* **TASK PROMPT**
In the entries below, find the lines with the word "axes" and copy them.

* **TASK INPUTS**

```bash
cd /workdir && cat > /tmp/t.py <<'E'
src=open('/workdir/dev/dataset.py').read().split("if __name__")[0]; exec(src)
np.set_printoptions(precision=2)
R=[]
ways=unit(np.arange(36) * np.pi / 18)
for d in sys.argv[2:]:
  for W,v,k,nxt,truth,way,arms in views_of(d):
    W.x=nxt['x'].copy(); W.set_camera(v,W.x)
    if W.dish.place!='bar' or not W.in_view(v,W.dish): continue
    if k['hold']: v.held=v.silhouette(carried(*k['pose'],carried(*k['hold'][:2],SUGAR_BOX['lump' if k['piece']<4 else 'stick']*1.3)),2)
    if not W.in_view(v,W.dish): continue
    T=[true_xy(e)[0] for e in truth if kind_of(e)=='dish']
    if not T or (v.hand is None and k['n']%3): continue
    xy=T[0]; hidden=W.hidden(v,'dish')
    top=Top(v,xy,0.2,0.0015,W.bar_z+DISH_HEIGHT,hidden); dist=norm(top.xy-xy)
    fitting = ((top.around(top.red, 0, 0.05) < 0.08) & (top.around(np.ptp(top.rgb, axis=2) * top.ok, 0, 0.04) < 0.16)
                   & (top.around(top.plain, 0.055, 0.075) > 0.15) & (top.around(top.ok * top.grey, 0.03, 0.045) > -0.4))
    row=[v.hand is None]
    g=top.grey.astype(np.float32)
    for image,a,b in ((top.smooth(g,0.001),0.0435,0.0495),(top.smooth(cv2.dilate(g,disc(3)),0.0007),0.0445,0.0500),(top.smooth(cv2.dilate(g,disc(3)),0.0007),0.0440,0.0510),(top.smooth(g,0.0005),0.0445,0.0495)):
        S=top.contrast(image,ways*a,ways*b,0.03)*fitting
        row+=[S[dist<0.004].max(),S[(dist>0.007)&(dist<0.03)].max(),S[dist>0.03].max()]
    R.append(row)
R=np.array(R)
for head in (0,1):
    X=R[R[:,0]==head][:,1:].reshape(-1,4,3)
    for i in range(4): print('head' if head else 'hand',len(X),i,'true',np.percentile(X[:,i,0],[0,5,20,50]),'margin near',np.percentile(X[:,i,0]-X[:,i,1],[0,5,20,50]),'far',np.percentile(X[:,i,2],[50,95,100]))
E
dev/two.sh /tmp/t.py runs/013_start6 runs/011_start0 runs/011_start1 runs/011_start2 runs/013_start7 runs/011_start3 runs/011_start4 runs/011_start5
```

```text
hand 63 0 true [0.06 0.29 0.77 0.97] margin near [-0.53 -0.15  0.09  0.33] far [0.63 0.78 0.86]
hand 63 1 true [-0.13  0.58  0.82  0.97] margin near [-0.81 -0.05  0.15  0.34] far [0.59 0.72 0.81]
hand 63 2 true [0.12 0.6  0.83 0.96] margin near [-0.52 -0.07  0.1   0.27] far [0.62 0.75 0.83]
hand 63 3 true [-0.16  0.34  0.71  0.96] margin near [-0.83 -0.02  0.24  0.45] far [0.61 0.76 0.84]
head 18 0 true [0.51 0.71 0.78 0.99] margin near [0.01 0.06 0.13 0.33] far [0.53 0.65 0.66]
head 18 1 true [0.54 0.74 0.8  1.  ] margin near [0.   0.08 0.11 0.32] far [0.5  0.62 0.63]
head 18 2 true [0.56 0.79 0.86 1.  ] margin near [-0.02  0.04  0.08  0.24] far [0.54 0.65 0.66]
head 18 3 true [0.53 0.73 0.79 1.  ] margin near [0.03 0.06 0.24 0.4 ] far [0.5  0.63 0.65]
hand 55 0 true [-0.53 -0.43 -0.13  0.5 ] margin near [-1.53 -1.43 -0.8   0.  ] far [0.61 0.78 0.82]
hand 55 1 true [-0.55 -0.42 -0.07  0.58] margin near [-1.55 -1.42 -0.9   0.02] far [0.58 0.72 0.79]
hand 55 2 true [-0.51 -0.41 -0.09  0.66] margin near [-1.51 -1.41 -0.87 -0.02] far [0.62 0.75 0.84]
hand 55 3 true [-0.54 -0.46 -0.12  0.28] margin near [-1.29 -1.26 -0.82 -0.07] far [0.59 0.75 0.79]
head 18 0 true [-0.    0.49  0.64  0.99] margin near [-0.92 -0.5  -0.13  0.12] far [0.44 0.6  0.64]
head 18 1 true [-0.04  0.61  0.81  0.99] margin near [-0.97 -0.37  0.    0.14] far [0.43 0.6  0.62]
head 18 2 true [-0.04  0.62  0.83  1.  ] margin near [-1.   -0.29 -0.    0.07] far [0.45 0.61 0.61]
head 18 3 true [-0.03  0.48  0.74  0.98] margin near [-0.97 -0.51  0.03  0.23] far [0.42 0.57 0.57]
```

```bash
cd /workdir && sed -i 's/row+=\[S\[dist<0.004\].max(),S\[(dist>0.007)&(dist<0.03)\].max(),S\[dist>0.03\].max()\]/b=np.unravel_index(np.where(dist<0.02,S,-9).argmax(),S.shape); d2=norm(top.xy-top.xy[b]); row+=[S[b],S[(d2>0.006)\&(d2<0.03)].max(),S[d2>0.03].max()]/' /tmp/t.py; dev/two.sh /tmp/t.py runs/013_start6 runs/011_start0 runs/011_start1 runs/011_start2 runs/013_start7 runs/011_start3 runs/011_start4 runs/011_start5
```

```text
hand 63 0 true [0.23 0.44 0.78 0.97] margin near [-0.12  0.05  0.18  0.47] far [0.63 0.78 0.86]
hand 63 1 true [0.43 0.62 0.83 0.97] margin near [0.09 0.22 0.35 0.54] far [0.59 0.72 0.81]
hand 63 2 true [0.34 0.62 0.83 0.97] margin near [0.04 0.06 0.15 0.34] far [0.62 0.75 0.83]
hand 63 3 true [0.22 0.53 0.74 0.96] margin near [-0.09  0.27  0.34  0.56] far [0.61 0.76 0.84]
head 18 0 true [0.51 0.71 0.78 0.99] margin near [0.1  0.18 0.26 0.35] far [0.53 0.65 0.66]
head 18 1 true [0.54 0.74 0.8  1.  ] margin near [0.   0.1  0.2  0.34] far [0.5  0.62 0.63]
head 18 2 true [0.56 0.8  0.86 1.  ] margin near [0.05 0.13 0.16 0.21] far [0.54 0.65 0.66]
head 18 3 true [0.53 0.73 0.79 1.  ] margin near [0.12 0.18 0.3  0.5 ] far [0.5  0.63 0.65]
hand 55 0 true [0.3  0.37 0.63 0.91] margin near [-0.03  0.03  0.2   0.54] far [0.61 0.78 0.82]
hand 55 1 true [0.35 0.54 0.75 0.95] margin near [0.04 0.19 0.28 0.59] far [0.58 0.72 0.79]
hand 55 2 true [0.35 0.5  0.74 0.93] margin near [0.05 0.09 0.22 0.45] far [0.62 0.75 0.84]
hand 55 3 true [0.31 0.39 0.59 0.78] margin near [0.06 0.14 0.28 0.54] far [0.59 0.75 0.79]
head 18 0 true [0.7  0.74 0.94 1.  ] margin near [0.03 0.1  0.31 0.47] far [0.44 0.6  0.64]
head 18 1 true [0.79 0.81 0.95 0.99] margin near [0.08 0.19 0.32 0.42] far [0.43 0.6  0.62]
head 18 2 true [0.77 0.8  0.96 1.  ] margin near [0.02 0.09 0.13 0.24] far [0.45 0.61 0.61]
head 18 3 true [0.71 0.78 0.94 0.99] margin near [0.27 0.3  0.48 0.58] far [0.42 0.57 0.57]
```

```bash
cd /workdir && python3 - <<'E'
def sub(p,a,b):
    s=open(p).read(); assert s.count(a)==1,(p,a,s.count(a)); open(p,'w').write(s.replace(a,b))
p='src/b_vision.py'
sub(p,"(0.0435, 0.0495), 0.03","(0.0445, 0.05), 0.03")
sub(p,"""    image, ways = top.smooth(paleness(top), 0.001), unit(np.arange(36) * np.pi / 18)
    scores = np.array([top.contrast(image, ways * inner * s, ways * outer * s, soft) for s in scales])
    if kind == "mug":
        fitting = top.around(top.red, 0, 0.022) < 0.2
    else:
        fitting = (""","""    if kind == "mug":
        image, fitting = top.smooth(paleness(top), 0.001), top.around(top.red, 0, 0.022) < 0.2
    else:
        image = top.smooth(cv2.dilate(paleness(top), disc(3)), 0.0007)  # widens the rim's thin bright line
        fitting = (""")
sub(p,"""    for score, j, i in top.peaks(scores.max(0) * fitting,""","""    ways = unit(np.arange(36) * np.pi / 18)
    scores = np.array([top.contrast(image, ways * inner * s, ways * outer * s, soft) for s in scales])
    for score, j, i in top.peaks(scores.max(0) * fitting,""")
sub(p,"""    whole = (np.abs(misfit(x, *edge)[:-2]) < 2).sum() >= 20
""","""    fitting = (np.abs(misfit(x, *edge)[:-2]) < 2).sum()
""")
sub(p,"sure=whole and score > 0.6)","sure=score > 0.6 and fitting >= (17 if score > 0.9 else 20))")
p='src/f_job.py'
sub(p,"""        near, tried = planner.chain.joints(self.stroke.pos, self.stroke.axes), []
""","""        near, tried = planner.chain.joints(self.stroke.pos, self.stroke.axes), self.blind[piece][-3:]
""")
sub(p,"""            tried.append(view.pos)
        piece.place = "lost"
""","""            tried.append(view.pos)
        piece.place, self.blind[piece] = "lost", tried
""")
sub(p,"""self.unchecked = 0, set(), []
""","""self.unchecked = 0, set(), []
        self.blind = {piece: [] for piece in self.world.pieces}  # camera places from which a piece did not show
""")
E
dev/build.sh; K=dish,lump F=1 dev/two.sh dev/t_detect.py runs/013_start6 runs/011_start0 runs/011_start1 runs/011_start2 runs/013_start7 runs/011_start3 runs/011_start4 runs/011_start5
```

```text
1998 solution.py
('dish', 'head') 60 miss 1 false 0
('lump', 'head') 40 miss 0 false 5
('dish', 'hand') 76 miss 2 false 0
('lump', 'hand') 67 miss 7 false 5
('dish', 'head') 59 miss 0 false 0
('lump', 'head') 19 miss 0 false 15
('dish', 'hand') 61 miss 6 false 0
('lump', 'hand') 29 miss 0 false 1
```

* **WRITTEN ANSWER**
sub(p,"""        near, tried = planner.chain.joints(self.stroke.pos, self.stroke.axes), []
""","""        near, tried = planner.chain.joints(self.stroke.pos, self.stroke.axes), self.blind[piece][-3:]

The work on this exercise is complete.